卒業式には女の子の間で第2ボタンの取り合いになる程度には整った容姿をしているし、それなりにモテる。

要領だって良い方だ。
勉強も運動もそつなくこなすし、一年生なのにフットサルの試合でレギュラーに選ばれ、それでも先輩や後輩から信頼を集める程度には人付き合いも下手ではない。

友達だって多いし、教師からの信頼も厚い。

それでもやはり、葉山直人は不幸な青年なのである。


「直人君キスしようか」


なぜなら、知る限り最悪にたちが悪い彼に目をつけられているのだから。






「だから着いてくんなってば!」


「同じ方向行くんだからしょうがないじゃん」


朝一、家からほど近い交差点で偶然に出くわして、“あ、そうだ。今日中にキスしようね”と確実に今思い付いたに違いない謎の宣言をされた後、キレイな顔の悪魔から逃げ惑う。

佑真を助け出した時にも思ったけれど、橘海斗の家は自分の家からすぐ近く。
学生が多く住む住宅街。
この辺りに住むうちの大学の学生は皆この交差点を通る訳で、同じ時間帯に大学に向かうとなればここで出くわすのはなんの不思議も無い事だ。

そんな事分かっている。


だけれど、


ちら、とすぐ後ろを歩く彼を伺った。
にこり、とうすら寒い笑みを浮かべた顔と目が合う。


ぞわりと背筋が波立った。


何を考えているか分からない、何故か自分の貞操を狙う人物とちょくちょく関わるのは分かっていても嫌だ。


「今日もよろしく。」


来ないとこの間の画像ばらまくから。
爽やかな笑顔に脅されると俺にはもう拒否権がない。

何が悲しくて男に狙われなければならないのか。
もう勘弁してくれ。





専門教育の授業。
前の席に座る佑真の後ろ姿をみながらぼうっと考える。

男同士の恋愛に、自分は抵抗が無い方だと思う。
男を好きになったのは佑真が初めてだったけれど、いまだに佑真の事が好きだし、可愛いし。なんなら抱きたいとまで思っている。

それに。
佑真の隣の金髪の下から覗く白い首筋に視線を移した。
信也が春樹と付き合う気持ちも分かる。
佑真とはまた違うが、春樹だって中性的で肌が白くて可愛いと言えなくもない。

佑真や春樹なら分かる。


だけど。

はぁと大きなため息。
・・・何故俺が。

そんなにゴツくはないと思うけれど、スポーツだってしている訳だし、お世辞にも女の子みたいに柔らかいとは言えない。中性的でもない。
海斗さんよりは少し低いけれど身長だってあまり変わらない。
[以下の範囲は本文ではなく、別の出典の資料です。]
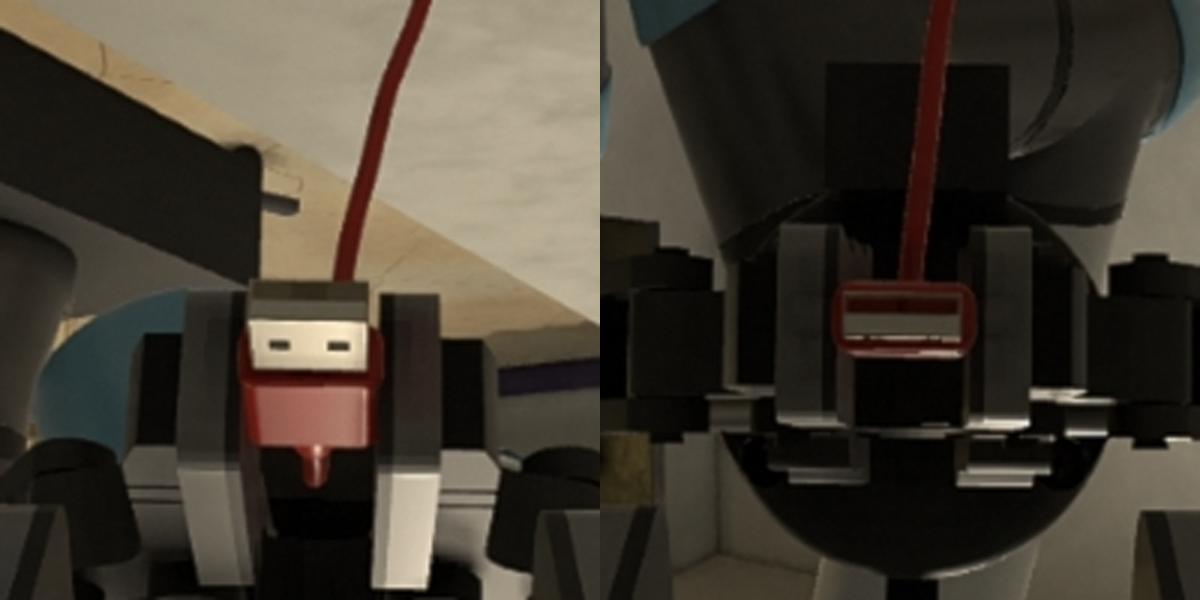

むしろ高い方だ。
・・・俺を抱きたいという意味が全く分からない。

それに、海斗さんは海斗さんでモテない筈がないだろう。
だってあの容姿だし、性格さえ分からなければ人当たりだって非常に良い。・・・まぁ実際の性格は酷いものだけれど。
実際、同級生の女子達が何度か海斗さんの噂話をしているのを聞いたことがある。

ついでに春樹も信也も、海斗さんには良い印象を持っているみたいだ。

・・・マジで見る目ないと思う。


『今日も手伝いよろしく』
『今日中にキスしようね』


海斗さんはそう言っていた。
今日もやっぱり行かなきゃいけないんだろうか。

キス、キスなぁ。

女の子や佑真はまた別として、
別に男同士のキスくらいどうとも思わない。
それで解放されるならしてもいいんだけれど。

・・・なんか癪だ。

だいたい、撮られた写真を脅しにヤらせろとか言うのかと思いきや、そんな事もしてこない。

脅しに使うのは手伝いに来いとかそんな事にだけ。
いっそ脅されてキスさせられるとかなら諦めもつくのに。

そんな俺の感情も見据えてあの人は楽しんでいるのだろうか。

・・・そうだろうな。


「直人、なんかあった?」


浮かない気持ちは外にまで漏れ出ていたらしい。
隣に座る信也にこそりと聞かれて、大きなため息をつく。


「物好きっているんだなと思ってさ」


「は?」


「・・・蛇ににらまれた蛙の気分」



信也はワケがわからない、って顔をしていた。




 ̄ ̄ ̄ ̄ ̄ ̄


あっという間に放課後。

何故かいつのまにか知られていた携帯のアドレスに送られてきたメッセージには、17時に研究室で、とだけある。

誰が俺の連絡先を。
ストーカーかよ。


海斗さんの授業は終わっていたけれど、今度は海斗さんの研究を手伝わされていた。なんでも今度学会があるらしい。
でもそれももう大体の資料はまとめて後は発表するだけの段階だった筈だけれど。

しぶしぶながら、もう通いなれてしまった研究室の扉を開ける。
なんならすでに研究室の人とは顔馴染みになってしまっているし、あのハゲた教授に至っては熱心な生徒だと勘違いして事あるごとにこの研究室に入れとうるさい。
なにげに面白い研究してるのがムカツク。


「ああ、来た?」


「今日はなんですか」


「いつものお礼にご飯いこうと思って」


冷たい声で言うが、海斗さんはいつも通りふわりと笑って答えた。


「・・・帰ります」


・・・何が悲しくてコイツと飯なんか行かなきゃいけないんだよ


「お前に拒否権あると思ってる?」


明るい調子で言われた言葉にびくりと反応し、立ち止まる。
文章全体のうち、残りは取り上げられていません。